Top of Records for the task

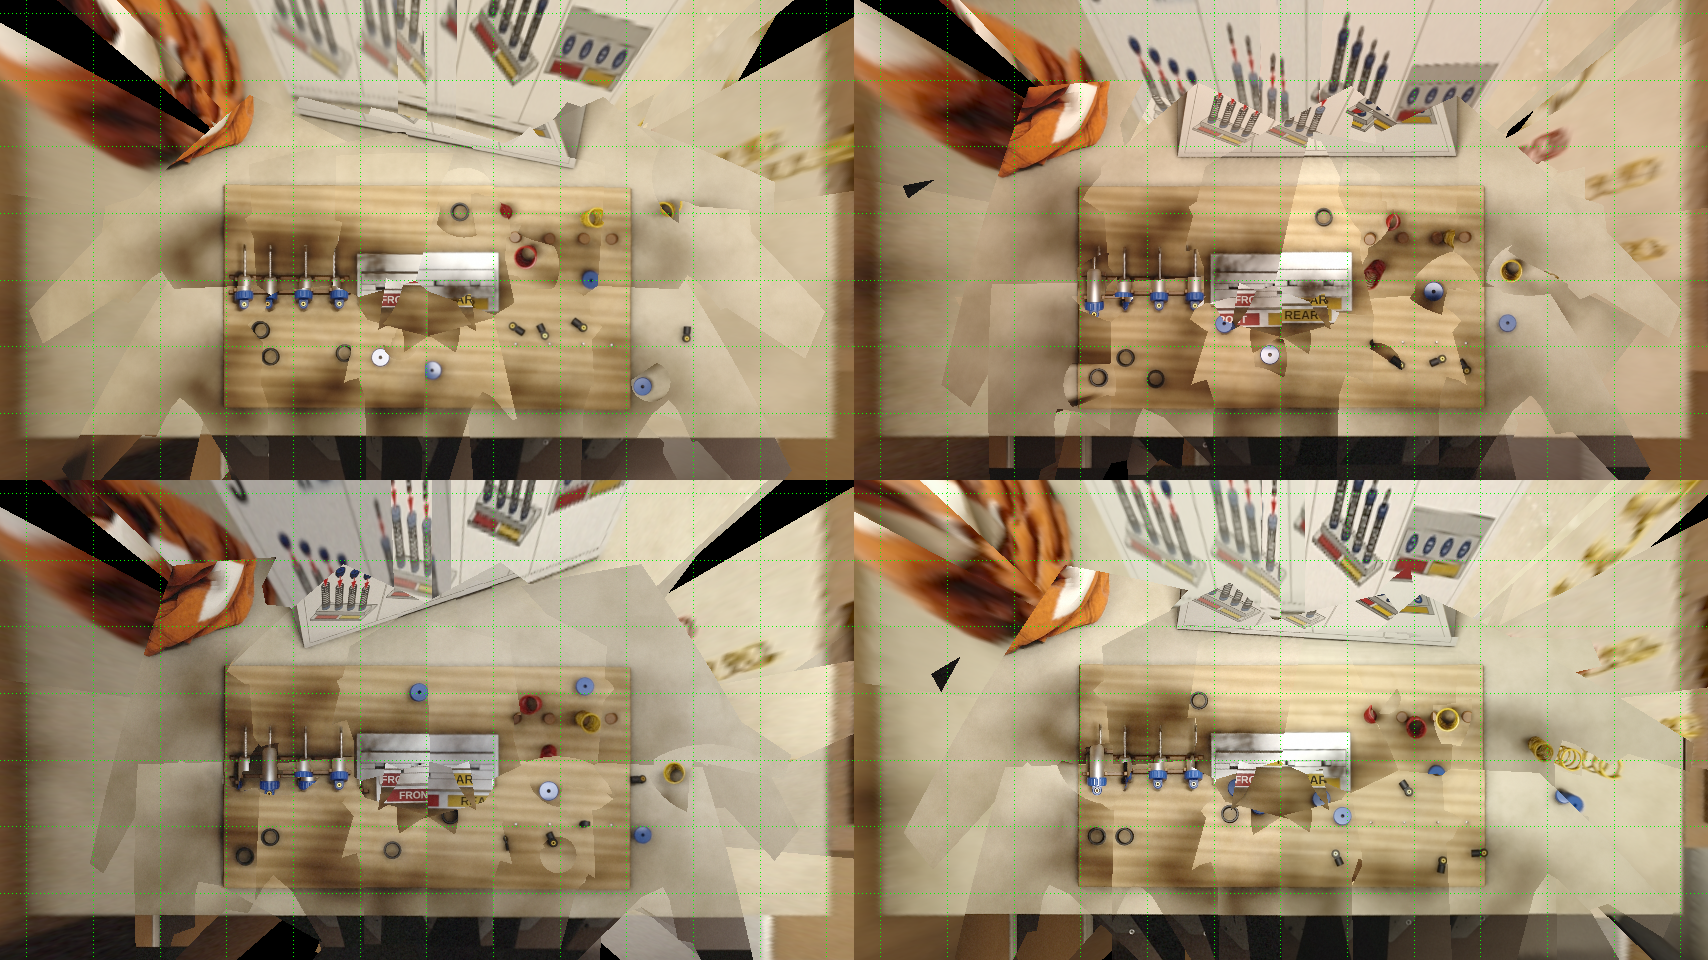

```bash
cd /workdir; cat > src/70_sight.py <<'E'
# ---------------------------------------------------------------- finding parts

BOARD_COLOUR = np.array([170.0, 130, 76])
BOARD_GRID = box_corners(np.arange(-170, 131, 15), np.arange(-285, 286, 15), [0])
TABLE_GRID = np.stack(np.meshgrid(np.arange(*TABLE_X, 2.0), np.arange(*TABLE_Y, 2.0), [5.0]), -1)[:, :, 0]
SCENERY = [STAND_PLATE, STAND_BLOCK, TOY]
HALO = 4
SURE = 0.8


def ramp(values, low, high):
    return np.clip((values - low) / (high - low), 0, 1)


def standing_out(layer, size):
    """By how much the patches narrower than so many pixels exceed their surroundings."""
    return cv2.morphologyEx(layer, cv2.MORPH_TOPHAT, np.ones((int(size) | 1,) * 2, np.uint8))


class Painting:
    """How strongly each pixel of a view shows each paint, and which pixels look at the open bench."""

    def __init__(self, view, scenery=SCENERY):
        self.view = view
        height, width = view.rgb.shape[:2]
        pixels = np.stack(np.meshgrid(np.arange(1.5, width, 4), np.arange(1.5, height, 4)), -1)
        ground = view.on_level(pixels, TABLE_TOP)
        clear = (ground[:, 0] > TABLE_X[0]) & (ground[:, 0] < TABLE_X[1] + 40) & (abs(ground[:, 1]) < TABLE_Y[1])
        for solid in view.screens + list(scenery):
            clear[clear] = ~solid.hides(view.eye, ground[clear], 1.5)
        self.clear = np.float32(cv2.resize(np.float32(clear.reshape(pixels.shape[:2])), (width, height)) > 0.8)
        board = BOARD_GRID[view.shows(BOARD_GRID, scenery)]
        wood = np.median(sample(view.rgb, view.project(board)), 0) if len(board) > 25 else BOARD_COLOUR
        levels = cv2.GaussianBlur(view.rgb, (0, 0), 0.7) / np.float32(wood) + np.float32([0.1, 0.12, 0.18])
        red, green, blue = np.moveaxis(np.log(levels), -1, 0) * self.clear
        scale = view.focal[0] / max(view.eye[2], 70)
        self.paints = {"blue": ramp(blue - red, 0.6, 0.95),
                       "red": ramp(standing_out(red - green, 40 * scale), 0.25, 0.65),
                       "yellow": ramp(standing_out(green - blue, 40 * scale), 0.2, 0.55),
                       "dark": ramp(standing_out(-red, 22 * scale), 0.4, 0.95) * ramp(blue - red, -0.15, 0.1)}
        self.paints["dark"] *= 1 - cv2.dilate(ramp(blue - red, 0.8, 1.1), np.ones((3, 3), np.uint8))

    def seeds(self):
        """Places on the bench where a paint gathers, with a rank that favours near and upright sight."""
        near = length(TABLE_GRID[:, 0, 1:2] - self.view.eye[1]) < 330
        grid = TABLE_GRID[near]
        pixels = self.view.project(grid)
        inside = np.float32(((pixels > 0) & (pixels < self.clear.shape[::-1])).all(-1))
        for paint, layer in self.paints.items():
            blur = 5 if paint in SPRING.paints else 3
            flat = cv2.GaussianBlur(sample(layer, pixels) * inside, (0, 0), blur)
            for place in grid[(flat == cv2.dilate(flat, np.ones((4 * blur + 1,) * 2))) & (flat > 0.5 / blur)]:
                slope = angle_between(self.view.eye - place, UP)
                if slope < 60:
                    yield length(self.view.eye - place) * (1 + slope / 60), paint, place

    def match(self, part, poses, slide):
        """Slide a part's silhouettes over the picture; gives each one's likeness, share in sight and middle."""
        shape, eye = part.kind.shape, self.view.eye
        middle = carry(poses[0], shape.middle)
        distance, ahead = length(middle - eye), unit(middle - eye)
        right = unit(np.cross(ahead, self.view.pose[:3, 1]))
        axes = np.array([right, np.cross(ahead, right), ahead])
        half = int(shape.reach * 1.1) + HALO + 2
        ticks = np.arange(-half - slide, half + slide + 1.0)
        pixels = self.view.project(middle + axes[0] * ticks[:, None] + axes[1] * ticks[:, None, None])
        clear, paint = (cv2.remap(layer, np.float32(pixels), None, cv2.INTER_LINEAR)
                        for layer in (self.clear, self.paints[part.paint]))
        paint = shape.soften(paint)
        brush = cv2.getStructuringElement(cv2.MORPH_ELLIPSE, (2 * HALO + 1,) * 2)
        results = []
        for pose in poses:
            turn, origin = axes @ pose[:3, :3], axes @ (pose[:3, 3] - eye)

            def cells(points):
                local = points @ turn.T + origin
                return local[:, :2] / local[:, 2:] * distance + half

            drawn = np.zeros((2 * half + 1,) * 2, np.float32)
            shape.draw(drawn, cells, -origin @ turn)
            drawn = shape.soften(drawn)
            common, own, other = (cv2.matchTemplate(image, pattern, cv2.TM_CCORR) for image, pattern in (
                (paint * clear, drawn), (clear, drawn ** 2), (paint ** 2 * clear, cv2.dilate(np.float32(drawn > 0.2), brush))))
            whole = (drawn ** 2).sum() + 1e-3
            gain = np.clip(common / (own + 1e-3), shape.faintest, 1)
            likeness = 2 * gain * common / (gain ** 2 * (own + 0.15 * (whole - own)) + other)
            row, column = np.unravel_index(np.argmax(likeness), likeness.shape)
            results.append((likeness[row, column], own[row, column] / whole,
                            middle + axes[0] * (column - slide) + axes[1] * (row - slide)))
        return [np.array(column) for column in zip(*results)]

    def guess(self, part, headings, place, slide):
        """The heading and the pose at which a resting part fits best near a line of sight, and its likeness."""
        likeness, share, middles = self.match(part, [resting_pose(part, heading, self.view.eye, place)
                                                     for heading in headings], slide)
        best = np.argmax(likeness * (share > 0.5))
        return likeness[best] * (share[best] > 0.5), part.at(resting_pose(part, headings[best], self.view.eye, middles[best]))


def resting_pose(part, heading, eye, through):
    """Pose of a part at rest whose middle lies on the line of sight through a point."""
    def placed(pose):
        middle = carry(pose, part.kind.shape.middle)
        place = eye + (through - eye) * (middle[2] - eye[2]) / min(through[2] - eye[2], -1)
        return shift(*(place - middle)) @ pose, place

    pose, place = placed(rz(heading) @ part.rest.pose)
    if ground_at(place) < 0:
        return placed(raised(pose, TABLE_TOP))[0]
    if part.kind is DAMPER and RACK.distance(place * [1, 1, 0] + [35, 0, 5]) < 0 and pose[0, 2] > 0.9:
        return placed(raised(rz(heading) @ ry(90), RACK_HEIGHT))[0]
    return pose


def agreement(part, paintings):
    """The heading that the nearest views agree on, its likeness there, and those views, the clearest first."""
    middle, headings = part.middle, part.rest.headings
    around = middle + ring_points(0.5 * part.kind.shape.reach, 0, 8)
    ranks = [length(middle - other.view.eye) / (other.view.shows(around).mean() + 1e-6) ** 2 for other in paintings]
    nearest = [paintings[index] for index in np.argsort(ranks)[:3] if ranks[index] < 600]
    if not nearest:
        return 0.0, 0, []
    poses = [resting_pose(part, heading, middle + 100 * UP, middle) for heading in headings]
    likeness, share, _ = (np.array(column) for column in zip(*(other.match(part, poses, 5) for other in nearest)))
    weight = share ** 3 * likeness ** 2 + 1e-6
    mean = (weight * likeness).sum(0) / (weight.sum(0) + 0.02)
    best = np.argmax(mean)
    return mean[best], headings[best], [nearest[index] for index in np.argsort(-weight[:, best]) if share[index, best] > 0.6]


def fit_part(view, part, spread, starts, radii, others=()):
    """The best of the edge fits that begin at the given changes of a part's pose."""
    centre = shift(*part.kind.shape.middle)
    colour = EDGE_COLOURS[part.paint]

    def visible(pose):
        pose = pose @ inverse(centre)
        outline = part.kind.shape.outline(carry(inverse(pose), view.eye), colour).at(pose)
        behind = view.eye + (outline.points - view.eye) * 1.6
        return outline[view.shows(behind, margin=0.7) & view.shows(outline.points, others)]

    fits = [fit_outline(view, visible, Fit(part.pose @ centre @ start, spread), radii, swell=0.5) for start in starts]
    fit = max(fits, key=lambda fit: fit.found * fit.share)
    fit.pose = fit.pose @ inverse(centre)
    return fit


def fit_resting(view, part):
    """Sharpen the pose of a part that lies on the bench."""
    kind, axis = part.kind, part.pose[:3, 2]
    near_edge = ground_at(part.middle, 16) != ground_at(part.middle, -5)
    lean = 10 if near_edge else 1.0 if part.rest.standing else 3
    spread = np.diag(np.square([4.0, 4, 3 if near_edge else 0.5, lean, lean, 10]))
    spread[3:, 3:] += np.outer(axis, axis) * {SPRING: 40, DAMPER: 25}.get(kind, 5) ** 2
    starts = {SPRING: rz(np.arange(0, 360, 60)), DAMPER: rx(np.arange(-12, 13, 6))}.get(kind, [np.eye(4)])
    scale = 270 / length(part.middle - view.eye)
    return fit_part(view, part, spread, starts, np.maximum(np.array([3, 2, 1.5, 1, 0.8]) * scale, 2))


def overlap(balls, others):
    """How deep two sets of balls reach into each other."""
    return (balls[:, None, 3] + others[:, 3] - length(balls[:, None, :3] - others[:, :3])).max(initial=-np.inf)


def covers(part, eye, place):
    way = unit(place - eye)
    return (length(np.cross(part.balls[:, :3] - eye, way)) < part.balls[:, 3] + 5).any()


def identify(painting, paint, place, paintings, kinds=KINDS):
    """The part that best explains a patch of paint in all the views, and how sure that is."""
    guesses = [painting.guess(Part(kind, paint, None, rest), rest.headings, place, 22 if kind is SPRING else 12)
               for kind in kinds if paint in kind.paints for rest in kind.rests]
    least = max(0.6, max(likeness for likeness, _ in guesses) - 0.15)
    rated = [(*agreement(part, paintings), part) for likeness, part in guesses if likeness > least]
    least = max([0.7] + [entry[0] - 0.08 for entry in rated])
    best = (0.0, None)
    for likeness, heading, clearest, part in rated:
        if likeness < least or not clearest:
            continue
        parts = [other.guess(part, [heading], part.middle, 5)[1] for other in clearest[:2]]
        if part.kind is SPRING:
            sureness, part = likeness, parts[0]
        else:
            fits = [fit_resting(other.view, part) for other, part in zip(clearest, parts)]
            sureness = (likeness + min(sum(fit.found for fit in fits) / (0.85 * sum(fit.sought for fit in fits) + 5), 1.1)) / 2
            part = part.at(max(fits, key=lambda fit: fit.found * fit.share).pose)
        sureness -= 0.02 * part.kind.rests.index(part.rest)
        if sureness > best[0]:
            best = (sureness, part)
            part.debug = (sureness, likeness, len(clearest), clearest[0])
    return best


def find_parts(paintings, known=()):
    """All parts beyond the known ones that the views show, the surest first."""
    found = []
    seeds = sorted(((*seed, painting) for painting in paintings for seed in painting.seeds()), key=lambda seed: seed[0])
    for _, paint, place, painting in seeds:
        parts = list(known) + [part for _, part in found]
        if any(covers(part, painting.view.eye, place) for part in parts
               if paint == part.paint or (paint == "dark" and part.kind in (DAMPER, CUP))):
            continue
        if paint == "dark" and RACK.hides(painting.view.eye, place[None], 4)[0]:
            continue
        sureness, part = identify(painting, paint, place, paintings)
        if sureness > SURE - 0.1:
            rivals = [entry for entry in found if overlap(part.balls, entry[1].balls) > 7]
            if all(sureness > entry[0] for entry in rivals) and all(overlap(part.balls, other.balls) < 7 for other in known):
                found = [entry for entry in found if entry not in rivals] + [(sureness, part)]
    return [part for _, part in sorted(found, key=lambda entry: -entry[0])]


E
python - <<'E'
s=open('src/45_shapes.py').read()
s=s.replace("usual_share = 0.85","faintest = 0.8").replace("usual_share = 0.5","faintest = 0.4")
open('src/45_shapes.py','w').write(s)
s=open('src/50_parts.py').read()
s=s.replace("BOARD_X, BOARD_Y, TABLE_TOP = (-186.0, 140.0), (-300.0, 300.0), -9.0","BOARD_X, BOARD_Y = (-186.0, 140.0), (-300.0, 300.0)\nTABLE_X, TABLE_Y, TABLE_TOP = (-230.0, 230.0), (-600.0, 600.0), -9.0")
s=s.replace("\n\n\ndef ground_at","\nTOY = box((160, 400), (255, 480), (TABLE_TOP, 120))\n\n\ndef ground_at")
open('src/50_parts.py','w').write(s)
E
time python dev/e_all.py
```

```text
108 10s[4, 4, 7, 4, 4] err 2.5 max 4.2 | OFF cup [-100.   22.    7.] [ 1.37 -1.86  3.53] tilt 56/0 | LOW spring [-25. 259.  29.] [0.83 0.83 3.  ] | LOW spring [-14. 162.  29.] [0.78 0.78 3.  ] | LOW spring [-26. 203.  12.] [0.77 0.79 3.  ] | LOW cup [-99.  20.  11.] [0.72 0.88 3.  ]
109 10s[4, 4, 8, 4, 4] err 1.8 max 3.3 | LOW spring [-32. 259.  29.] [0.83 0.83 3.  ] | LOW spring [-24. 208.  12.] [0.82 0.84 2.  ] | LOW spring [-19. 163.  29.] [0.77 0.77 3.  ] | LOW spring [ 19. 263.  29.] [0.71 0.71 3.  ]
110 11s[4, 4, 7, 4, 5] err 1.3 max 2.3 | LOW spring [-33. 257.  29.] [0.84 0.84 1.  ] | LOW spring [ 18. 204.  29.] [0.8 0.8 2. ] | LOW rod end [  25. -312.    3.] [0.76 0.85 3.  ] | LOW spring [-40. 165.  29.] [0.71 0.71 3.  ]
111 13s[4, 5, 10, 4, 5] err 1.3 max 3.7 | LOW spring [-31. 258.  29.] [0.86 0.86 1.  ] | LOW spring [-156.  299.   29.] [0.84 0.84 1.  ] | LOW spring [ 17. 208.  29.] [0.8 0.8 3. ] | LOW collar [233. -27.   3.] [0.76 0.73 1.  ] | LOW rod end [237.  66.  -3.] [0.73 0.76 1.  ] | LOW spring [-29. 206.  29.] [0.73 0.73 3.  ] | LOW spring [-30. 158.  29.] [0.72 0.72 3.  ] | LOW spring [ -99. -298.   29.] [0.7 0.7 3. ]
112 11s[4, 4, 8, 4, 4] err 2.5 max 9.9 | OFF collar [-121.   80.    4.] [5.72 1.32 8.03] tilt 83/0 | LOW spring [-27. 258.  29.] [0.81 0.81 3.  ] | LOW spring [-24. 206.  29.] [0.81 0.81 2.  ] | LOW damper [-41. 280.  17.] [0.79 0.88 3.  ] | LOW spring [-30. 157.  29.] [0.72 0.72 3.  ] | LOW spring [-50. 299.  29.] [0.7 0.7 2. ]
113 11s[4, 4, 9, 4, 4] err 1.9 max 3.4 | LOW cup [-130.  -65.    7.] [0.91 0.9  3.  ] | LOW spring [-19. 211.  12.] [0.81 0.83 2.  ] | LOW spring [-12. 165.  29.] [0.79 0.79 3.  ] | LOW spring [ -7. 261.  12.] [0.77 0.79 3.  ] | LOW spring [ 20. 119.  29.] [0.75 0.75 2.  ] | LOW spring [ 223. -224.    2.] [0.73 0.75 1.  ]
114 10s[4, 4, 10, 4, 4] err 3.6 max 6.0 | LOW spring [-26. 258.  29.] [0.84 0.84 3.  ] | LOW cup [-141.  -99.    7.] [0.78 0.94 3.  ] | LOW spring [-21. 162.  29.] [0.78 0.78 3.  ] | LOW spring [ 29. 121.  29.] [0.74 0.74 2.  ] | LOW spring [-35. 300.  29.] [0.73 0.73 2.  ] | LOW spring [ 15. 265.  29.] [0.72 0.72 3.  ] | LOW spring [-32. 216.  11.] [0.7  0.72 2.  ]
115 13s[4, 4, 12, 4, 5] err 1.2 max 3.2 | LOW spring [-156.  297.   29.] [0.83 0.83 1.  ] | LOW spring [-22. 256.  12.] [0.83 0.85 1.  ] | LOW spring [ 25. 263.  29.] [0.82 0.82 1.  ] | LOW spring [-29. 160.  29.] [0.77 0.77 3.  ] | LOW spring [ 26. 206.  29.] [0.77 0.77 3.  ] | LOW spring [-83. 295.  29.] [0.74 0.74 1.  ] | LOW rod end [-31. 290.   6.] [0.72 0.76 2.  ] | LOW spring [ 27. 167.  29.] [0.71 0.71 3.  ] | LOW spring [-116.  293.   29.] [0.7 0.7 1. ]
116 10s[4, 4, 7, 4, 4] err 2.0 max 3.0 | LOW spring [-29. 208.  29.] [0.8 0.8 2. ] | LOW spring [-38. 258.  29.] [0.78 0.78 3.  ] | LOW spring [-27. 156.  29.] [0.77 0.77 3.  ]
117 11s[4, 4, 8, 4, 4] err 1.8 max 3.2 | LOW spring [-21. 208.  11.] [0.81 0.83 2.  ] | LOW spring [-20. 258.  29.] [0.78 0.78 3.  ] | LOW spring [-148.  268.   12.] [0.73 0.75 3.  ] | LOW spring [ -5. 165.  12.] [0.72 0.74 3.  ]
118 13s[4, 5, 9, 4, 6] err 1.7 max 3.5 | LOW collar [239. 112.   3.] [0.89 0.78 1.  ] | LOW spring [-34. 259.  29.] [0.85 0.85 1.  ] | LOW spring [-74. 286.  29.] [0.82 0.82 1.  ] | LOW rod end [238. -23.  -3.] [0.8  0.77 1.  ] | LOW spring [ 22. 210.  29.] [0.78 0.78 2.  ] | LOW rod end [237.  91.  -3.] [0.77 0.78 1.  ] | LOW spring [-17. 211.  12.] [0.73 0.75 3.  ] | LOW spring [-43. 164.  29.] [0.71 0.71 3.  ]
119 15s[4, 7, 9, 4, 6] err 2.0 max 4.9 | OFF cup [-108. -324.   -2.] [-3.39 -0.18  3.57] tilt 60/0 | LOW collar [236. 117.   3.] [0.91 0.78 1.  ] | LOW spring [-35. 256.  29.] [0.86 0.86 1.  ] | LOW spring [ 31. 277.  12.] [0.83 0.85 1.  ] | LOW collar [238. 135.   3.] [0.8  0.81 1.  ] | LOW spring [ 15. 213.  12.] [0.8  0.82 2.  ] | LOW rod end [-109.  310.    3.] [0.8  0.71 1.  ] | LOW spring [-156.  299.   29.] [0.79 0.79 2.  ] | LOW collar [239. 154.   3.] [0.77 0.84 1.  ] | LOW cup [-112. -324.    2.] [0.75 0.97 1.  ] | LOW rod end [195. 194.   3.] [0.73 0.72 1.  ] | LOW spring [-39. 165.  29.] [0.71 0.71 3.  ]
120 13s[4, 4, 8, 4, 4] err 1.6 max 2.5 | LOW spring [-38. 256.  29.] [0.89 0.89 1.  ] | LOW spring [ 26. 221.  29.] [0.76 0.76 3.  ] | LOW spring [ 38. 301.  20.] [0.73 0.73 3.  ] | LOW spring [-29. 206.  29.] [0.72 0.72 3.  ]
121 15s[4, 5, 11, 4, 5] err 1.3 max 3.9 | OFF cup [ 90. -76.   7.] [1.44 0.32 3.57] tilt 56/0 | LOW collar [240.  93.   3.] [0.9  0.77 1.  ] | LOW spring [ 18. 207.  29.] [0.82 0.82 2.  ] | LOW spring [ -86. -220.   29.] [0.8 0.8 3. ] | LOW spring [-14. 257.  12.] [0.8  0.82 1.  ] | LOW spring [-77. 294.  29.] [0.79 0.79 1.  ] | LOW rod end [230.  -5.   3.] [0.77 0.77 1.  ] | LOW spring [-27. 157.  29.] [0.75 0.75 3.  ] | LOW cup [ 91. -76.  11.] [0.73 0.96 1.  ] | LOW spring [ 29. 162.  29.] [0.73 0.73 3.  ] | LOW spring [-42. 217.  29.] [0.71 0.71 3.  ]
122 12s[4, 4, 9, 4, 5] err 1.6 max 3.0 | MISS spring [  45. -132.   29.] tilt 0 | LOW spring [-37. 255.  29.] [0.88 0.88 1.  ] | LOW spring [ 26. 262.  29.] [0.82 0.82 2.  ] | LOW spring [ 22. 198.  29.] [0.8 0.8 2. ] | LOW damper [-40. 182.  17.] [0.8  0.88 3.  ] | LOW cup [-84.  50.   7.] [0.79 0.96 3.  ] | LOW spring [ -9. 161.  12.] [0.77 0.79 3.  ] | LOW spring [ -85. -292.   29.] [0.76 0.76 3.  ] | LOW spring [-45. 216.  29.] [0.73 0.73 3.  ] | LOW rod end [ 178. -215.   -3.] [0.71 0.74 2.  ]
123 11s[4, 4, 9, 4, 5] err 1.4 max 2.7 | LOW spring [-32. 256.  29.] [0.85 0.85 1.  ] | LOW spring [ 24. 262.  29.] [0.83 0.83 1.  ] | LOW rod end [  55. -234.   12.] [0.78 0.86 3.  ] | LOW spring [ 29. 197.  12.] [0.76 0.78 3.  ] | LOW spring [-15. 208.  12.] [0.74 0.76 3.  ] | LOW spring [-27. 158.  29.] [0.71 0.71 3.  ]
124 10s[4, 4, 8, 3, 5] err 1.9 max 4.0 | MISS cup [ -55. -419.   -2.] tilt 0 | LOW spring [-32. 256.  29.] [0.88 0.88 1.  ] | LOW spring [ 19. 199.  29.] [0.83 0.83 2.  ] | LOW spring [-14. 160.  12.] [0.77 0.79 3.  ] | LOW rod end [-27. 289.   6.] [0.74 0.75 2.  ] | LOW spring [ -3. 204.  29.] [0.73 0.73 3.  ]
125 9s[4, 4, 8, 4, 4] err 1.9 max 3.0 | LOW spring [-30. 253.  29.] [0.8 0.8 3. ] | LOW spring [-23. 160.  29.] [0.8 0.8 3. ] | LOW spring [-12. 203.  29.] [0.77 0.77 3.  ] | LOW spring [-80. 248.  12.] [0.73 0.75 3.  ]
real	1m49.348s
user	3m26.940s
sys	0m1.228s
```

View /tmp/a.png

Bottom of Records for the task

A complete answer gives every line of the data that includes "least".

    least = max(0.6, max(likeness for likeness, _ in guesses) - 0.15)
    rated = [(*agreement(part, paintings), part) for likeness, part in guesses if likeness > least]
    least = max([0.7] + [entry[0] - 0.08 for entry in rated])
        if likeness < least or not clearest:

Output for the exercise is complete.